To BLOB or not to BLOB, that is the question...


01/17/2003  | Views: 8129

Source: Ivan Prenosil's InterBase site

Some notes that can help with decision whether to store long strings in BLOB or in CHAR/VARCHAR columns.

Author: Ivan Prenosil. Original text

Differences between CHAR and VARCHAR

Many people believe that VARCHAR is better because it stores only actual data, while CHAR is stored in full length. It is not true. In fact, both CHAR and VARCHAR are stored in memory buffer in their full, declared length; when the row is stored on disk, then RLE compression algorithm is used to compress whole row, i.e. CHARs, VARCHARs, INTEGERs, DATEs, etc. all together. So if you want to save space, CHARs are slightly better than VARCHARs (the differenece is that VARCHAR stores string length in two bytes).
There is also a bug that causes that VARCHAR does not properly clean string tail if you assign shorter string, thus causing worse compression. (this problem is fixed in Firebird-0.9.4)
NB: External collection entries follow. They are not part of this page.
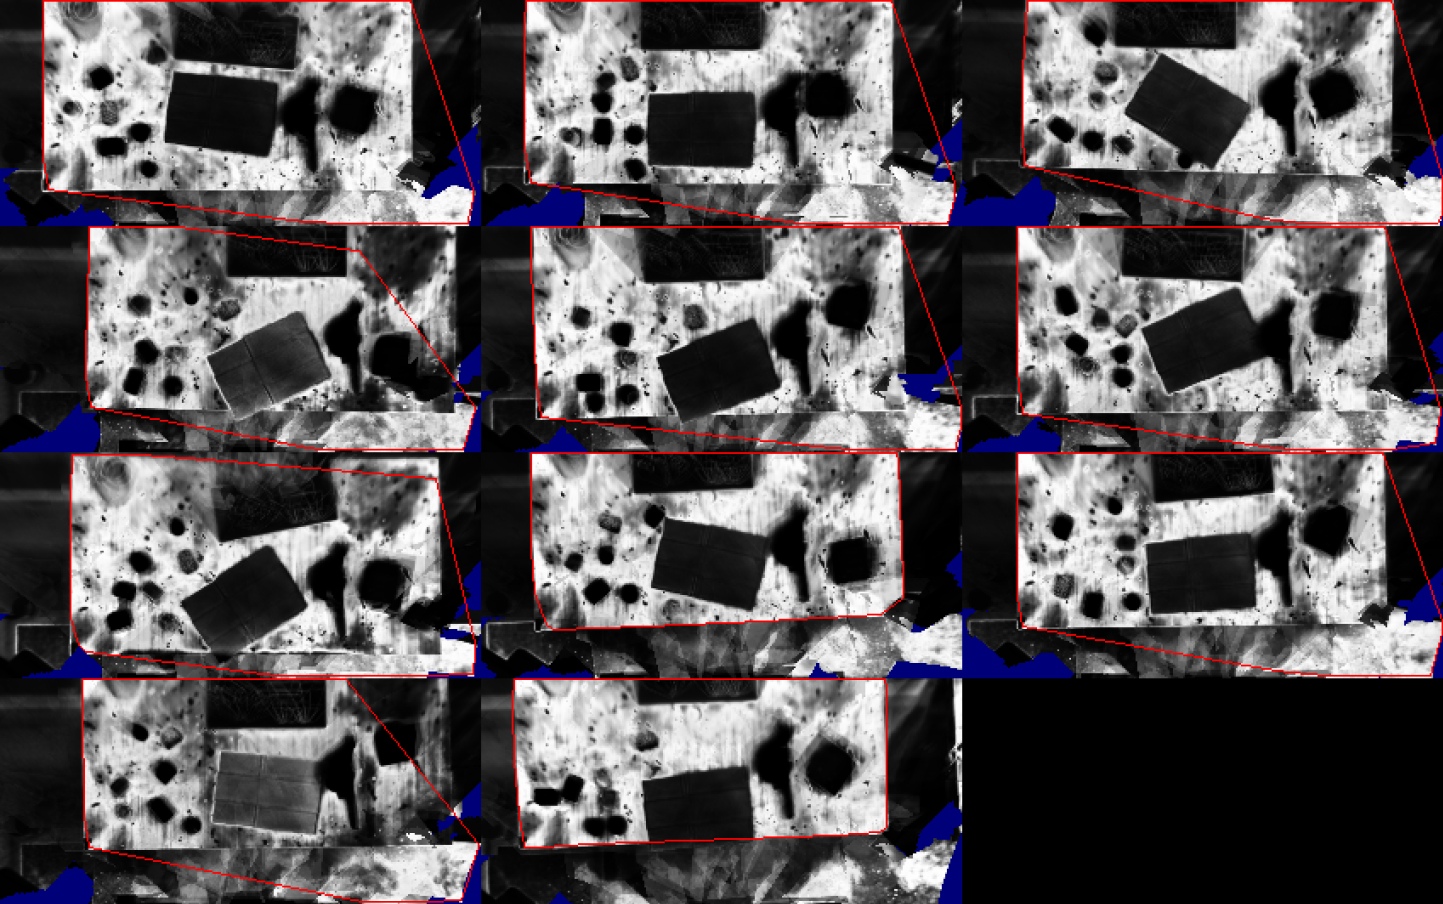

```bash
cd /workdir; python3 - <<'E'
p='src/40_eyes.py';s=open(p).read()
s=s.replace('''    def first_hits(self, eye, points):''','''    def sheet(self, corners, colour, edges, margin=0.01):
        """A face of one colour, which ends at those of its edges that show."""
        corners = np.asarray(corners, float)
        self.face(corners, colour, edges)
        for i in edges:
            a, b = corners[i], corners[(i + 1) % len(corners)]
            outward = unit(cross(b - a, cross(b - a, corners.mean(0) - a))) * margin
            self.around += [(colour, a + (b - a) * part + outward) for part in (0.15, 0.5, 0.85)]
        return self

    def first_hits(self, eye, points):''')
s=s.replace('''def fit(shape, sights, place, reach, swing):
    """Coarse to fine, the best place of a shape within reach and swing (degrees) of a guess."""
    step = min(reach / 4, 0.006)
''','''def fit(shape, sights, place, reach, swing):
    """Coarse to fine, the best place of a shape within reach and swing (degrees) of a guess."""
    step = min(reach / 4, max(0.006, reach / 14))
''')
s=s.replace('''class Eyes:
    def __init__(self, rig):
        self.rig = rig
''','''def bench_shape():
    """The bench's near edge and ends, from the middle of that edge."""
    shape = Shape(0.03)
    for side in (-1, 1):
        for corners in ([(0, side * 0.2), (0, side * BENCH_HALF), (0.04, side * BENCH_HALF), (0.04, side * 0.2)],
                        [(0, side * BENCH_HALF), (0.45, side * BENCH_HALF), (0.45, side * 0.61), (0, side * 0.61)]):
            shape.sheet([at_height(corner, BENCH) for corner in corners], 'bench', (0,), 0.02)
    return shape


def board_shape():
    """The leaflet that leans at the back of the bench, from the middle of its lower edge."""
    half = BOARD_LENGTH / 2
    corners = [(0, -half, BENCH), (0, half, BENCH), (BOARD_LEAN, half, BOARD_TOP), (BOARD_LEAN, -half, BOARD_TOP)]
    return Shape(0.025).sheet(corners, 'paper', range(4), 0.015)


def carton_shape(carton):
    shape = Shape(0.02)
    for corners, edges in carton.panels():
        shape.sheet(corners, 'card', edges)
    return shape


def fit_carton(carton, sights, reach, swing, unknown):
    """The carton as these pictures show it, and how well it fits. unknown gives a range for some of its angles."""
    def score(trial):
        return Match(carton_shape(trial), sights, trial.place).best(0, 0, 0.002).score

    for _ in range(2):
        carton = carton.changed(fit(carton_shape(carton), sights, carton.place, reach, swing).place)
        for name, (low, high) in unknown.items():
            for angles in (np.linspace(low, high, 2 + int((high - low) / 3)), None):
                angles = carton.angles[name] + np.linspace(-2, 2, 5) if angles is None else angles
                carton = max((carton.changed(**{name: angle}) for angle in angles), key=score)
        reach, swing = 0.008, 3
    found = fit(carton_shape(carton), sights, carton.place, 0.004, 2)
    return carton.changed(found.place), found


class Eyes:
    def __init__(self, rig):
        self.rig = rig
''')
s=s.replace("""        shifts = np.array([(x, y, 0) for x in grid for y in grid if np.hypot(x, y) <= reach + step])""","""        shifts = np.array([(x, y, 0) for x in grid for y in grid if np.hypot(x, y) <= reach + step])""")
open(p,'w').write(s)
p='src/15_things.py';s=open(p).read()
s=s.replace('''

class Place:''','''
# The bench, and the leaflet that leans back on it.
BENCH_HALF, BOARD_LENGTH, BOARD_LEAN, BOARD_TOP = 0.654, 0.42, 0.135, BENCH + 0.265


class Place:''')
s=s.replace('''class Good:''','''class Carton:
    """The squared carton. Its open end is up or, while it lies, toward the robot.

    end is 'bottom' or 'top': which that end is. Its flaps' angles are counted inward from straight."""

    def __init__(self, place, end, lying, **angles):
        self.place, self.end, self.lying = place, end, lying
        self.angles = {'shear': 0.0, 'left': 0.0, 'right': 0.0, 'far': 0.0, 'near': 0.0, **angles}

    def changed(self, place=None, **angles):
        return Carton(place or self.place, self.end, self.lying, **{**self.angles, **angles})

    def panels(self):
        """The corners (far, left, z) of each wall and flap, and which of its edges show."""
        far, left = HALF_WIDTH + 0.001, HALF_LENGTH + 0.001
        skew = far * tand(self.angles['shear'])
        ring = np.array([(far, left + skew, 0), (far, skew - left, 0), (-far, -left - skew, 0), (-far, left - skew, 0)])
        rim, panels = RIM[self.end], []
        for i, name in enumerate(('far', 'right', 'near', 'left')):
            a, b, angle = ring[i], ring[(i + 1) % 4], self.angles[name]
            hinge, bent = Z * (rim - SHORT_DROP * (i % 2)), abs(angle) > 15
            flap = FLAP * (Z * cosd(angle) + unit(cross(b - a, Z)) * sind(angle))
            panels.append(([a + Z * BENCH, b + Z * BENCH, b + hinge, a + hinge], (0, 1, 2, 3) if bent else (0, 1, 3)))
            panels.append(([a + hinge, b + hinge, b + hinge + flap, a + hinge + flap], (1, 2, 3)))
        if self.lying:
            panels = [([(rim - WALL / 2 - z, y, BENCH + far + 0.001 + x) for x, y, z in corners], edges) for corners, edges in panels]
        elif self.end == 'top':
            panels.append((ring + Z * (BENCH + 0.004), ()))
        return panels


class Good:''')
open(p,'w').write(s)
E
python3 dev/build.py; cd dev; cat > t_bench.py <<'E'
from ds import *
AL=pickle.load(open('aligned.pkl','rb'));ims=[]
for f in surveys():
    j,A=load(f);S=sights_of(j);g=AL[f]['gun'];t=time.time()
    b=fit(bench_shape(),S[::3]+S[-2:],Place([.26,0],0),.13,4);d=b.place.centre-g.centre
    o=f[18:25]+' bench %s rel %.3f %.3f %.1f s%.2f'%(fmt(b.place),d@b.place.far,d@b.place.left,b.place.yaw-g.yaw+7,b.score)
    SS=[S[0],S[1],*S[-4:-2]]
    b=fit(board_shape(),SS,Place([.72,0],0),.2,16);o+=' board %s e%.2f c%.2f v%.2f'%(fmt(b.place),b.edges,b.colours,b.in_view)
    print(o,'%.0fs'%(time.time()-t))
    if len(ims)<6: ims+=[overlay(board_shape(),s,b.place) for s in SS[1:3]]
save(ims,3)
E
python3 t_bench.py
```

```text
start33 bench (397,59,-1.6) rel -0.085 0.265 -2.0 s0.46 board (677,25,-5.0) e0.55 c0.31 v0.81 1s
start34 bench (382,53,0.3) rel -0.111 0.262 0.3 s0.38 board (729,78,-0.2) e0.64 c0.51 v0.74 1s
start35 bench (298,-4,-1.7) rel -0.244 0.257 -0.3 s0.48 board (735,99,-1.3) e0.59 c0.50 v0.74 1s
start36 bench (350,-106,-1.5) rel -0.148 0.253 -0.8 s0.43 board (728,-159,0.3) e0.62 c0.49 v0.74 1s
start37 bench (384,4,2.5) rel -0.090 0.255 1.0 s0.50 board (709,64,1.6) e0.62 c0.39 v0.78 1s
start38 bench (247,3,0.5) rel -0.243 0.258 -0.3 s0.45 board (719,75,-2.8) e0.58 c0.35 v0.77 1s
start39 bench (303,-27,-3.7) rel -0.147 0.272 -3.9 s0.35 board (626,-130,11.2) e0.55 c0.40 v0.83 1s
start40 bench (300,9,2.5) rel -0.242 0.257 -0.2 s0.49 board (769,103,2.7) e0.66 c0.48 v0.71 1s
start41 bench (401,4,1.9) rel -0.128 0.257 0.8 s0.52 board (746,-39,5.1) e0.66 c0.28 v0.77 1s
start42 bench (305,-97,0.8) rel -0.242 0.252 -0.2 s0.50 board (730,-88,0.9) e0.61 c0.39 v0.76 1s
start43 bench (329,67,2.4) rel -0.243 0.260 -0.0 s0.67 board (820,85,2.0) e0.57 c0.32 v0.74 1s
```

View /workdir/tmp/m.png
Many people also believe that VARCHAR sends over network only actual data, while CHAR is sent in full length. It is not true either. Communication between client and server is done via messages of fixed length. For this reason both CHAR and VARCHAR are sent in their full declared length. (this problem is fixed in IB-6.5)

So decision whether use CHAR or VARCHAR should be based solely on application's requirements. E.g. store fixed length codes in CHAR, store names in VARCHAR (to allow correct concatenating).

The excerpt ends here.